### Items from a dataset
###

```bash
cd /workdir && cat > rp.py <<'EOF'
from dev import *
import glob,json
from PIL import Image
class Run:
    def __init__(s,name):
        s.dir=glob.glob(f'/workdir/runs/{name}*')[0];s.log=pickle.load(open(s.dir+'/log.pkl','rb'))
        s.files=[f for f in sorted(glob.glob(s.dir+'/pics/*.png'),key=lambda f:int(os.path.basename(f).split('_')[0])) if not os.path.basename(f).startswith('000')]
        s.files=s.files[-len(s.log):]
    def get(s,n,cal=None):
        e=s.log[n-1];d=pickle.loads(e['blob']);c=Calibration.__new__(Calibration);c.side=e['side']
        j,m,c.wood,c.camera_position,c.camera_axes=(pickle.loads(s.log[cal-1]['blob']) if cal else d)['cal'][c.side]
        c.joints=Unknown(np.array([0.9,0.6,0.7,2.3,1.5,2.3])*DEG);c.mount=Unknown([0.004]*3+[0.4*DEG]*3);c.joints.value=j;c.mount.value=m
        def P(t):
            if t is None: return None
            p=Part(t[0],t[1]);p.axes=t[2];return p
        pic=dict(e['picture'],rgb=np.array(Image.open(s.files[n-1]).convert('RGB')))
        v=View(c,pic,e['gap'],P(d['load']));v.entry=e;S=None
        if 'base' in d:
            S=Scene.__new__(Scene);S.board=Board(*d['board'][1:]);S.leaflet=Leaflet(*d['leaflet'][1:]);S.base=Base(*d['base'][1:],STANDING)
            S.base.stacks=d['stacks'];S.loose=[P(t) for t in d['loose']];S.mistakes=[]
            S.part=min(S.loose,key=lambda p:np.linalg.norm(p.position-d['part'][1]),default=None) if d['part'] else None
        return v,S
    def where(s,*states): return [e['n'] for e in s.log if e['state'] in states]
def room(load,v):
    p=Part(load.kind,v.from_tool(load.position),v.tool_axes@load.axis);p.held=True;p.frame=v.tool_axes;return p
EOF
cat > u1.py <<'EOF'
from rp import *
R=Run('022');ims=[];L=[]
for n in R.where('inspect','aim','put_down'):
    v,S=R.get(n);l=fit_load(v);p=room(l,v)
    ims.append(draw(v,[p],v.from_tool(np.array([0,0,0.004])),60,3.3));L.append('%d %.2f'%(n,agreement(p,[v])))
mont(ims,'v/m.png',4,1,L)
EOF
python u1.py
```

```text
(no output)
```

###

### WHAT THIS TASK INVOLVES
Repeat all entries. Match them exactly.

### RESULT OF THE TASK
```bash
cd /workdir && cat > rp.py <<'EOF'
from dev import *
import glob,json
from PIL import Image
class Run:
    def __init__(s,name):
        s.dir=glob.glob(f'/workdir/runs/{name}*')[0];s.log=pickle.load(open(s.dir+'/log.pkl','rb'))
        s.files=[f for f in sorted(glob.glob(s.dir+'/pics/*.png'),key=lambda f:int(os.path.basename(f).split('_')[0])) if not os.path.basename(f).startswith('000')]
        s.files=s.files[-len(s.log):]
    def get(s,n,cal=None):
        e=s.log[n-1];d=pickle.loads(e['blob']);c=Calibration.__new__(Calibration);c.side=e['side']
        j,m,c.wood,c.camera_position,c.camera_axes=(pickle.loads(s.log[cal-1]['blob']) if cal else d)['cal'][c.side]
        c.joints=Unknown(np.array([0.9,0.6,0.7,2.3,1.5,2.3])*DEG);c.mount=Unknown([0.004]*3+[0.4*DEG]*3);c.joints.value=j;c.mount.value=m
        def P(t):
            if t is None: return None
            p=Part(t[0],t[1]);p.axes=t[2];return p
        pic=dict(e['picture'],rgb=np.array(Image.open(s.files[n-1]).convert('RGB')))
        v=View(c,pic,e['gap'],P(d['load']));v.entry=e;S=None
        if 'base' in d:
            S=Scene.__new__(Scene);S.board=Board(*d['board'][1:]);S.leaflet=Leaflet(*d['leaflet'][1:]);S.base=Base(*d['base'][1:],STANDING)
            S.base.stacks=d['stacks'];S.loose=[P(t) for t in d['loose']];S.mistakes=[]
            S.part=min(S.loose,key=lambda p:np.linalg.norm(p.position-d['part'][1]),default=None) if d['part'] else None
        return v,S
    def where(s,*states): return [e['n'] for e in s.log if e['state'] in states]
def room(load,v):
    p=Part(load.kind,v.from_tool(load.position),v.tool_axes@load.axis);p.held=True;p.frame=v.tool_axes;return p
EOF
cat > u1.py <<'EOF'
from rp import *
R=Run('022');ims=[];L=[]
for n in R.where('inspect','aim','put_down'):
    v,S=R.get(n);l=fit_load(v);p=room(l,v)
    ims.append(draw(v,[p],v.from_tool(np.array([0,0,0.004])),60,3.3));L.append('%d %.2f'%(n,agreement(p,[v])))
mont(ims,'v/m.png',4,1,L)
EOF
python u1.py
```

```text
(no output)
```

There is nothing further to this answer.